New targeted drug prolongs survival in advanced stomach cancer


Charles Fuchs, MD, MPHCharles Fuchs, MD, MPH

A targeted drug that reduces blood flow to tumors prolonged the survival of patients with advanced stomach cancer after standard treatments failed, according to results of large multicenter clinical trial led by scientists at Dana-Farber Cancer Institute.

Patients receiving the antibody drug ramucirumab also experienced a longer delay before the cancer progressed than those who were given a placebo in the randomized, controlled phase 3 trials, the investigators reported in the Lancet.

Because of the antibody’s selective action, patients receiving ramucirumab generally had modest side effects, though they had slightly increased rates of high blood pressure compared to the control patients.

“It’s really impressive that an antibody which had very little side effects could provide a survival benefit,” said Charles Fuchs, MD, MPH, of Dana-Farber, first author on the report of results from the REGARD trial.

The clinical trial involved 355 patients with cancer of the stomach or the junction of the stomach and esophagus. The patients were treated at 119 medical centers in 29 countries.

 

Stomach cancer is the second leading cause of cancer mortality worldwide, though in the United States its burden is much less, with an estimated 21,600 cases and 10,990 deaths projected for 2013. Advanced stomach cancer is typically treated with chemotherapy, but there is no approved second-line treatment if the cancer continues to progress.

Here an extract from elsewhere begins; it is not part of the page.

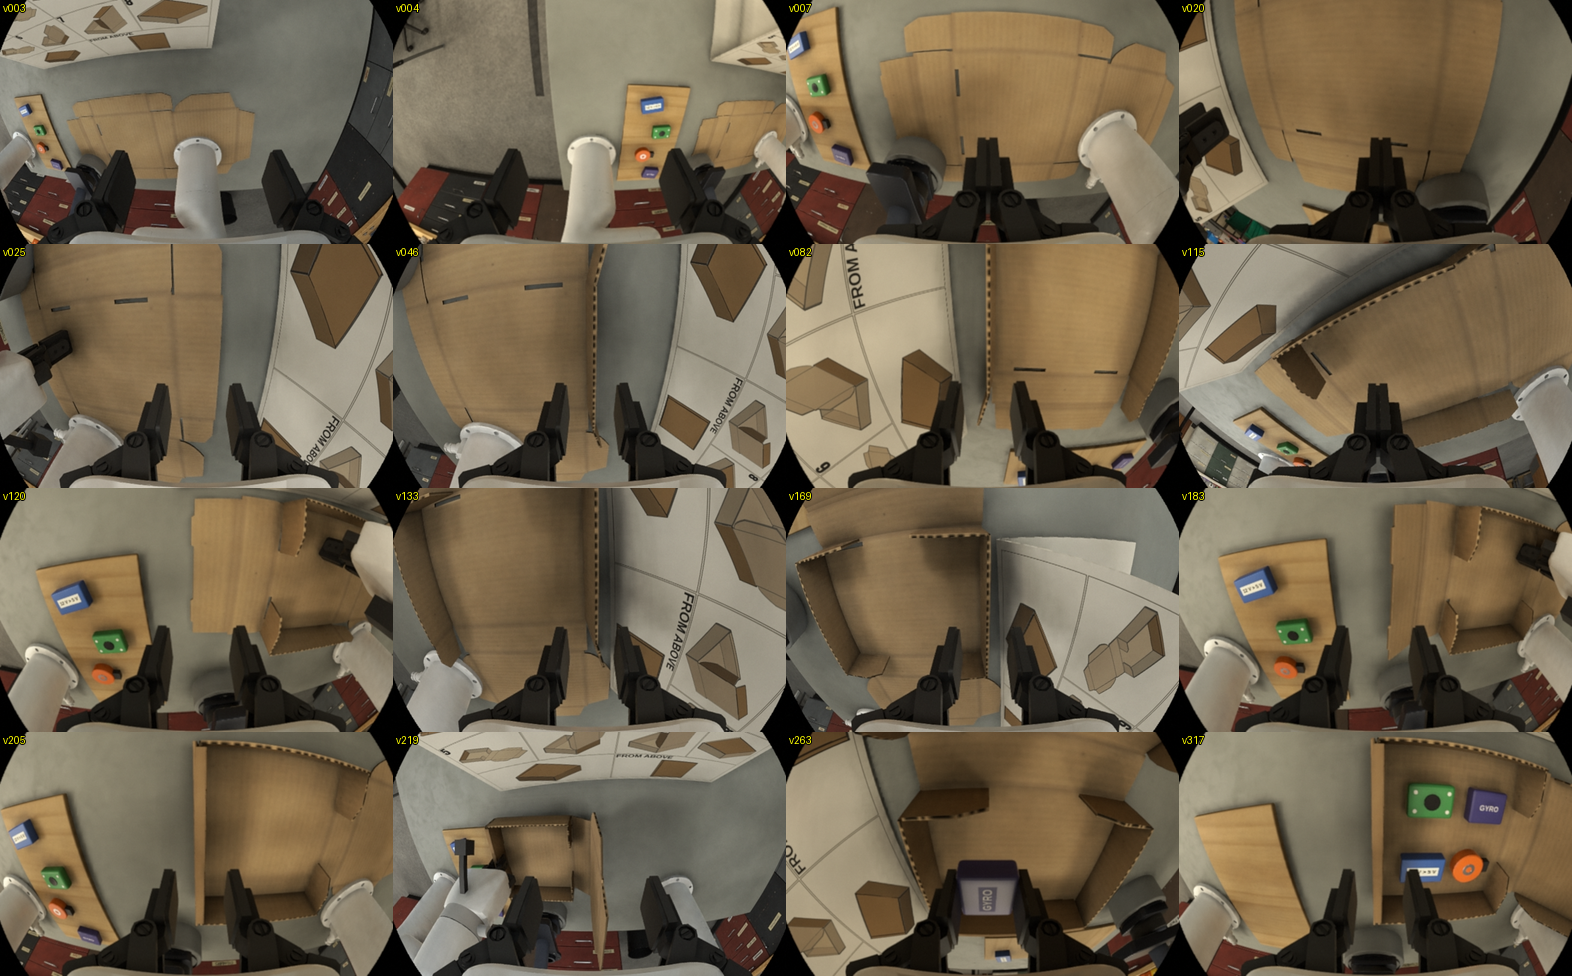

“We realized that we need better treatments for stomach cancer because for the most part, the current paradigm for using routine chemotherapy just isn’t enough,” said Fuchs, director of Dana-Farber’s Center for Gastrointestinal Cancer. “We need to develop targeted agents for this disease that really focus on our understanding of the biology.”

Unlike standard toxic chemotherapeutic agents that kill cancer cells or prevent them from dividing, ramucirumab targets protein signals in the circulation that trigger the formation of new blood vessels to support tumors’ growth and spread. Ramucirumab is designed to block signaling through the VEGF Receptor-2 (VEGFR-2), reducing new blood vessel formation (angiogenesis) and starving the tumors of nutrients. Blocking VEGFR-2 in animal models slowed the growth of stomach cancer in mice.

In the clinical trial of ramucirumab, 355 patients with advanced gastric cancer received the antibody drug every two weeks plus best supportive care, and 117 patients received a placebo along with best supportive care.

The study ended in July 2012, and analysis revealed a significant 22 percent reduction in mortality with ramucirumab. In addition, patients treated on the ramucirumab arm achieved a median overall survival of 5.2 months compared with 3.8 months in the placebo group.  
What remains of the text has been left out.